Au cours des six premiers mois de l’existence, une situation critique peut survenir chez certains bébés : au début, le bébé crie comme sa mère, quoique, bien sûr, ce soit le cri retenu de sa mère qu’il reproduise. Il y a une certaine similitude d’humeur entre la mère et l’enfant, symbiose qui peut être indéfiniment reproduite même dans la vie adulte, et qui nous laisse dans un no man’s land affectif, état dans lequel nous ne crions pas la détresse muette d’une autre (la mère). La mère peut, néanmoins, témoigner d’une capacité instinctive à se séparer de son bébé en n’allant pas automatiquement arrêter les pleurs. Elle se montre ainsi capable de maîtriser sa propre contrariété et de laisser le bébé avoir la sienne. Dans ce cas, elle remarquera peut-être une différence dans la qualité des cris du bébé. Ce n’est plus son cri à elle, ou leur cri, mais le cri du bébé. En un sens, tous deux savent que cette expérience s’est produite, ils s’en souviendront toujours et son avènement historique réapparaîtra clairement au cours de la thérapie.

Je crois, hélas, que cela se produit rarement, ce qui entraîne obligatoirement le grégarisme. Un exemple : les « cocktails ». Dans ces soirées, on est personnellement atomisé, mais socialement collectivisé. Ici, l’atomisation collective s’oppose aux groupes de confrontation où, dans les face à face, les gens ont entre eux des rapports déterminés par leur propre autonomie.

Le bruit de ces cocktails est plus que la somme des voix qui s’élèvent, et la définition la plus adéquate que je pourrais en donner est la suivante : c’est le désespoir que ressent chaque personne à la recherche de son propre cri, le cri dont elle a été privée, qu’elle ne peut retrouver avec les autres, mais à travers eux, dans une région désolée. C’est pourquoi beaucoup de personnes vont à ces soirées pour y trouver la vraie solitude. Mais ils se perdent toujours en route parce qu’ils ne sont pas très au fait de leurs besoins et ne pourraient jamais imaginer qu’ils viennent à une soirée pour n’y être point. Alors, ils perdent la vraie solitude et se retrouvent frénétiquement seuls.
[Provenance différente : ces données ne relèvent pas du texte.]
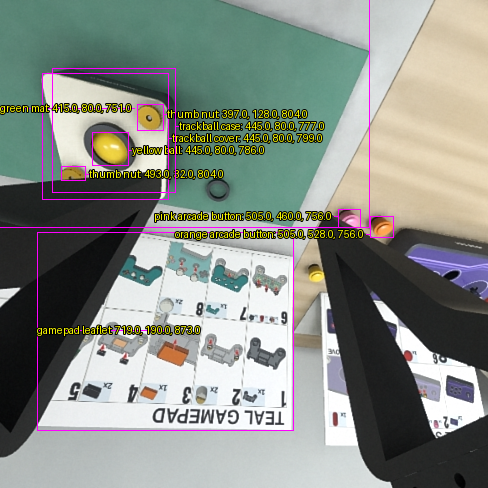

On pourrait peut-être définir une réunion qui ne soit pas celle-ci en disant que la solitude doit y être plus vraie, pour que les gens parlent librement, du fond d’un ordre intérieur qui ne demande rien à personne et qui, par conséquent, est un pur don de l’abyssus invocat abyssum. Les gens qui assistent à la soirée auraient alors ce type de relations : deux personnes qui ne se sont jamais rencontrées pourraient parler ensemble, mais il faudrait qu’il y ait d’abord une sorte de liaison, en ce sens qu’une des deux aurait eu une expérience marquante avec quelqu’un qui, lui-même, aurait eu avec la deuxième personne une expérience significative. Il pourrait y avoir un seul autre intermédiaire, mais pas plus. La liaison première ne limite pas la spontanéité, elle lui permet, au contraire, de surgir quand l’occasion se présente. Je ne suggère pas que la soirée soit transformée en une austère réunion de travail, mais je dis qu’elle nécessite de la discipline et du travail et que la joie qu’on pourra en retirer dépend de ce travail antérieur. Contre l’idéal conventionnel de la « recherche des relations » qui est une quête désespérée, je propose un retour dialectique aux anciennes structures de relations, retour qui, d’ailleurs, les renouvelle. Une partie du travail des soirées consisterait, évidemment, dans le libre développement de relations sexuelles ouvertes, sous n’importe quelle forme, mais avec un respect attentif du droit de dire non, sans que celui-ci soit pris pour un rejet.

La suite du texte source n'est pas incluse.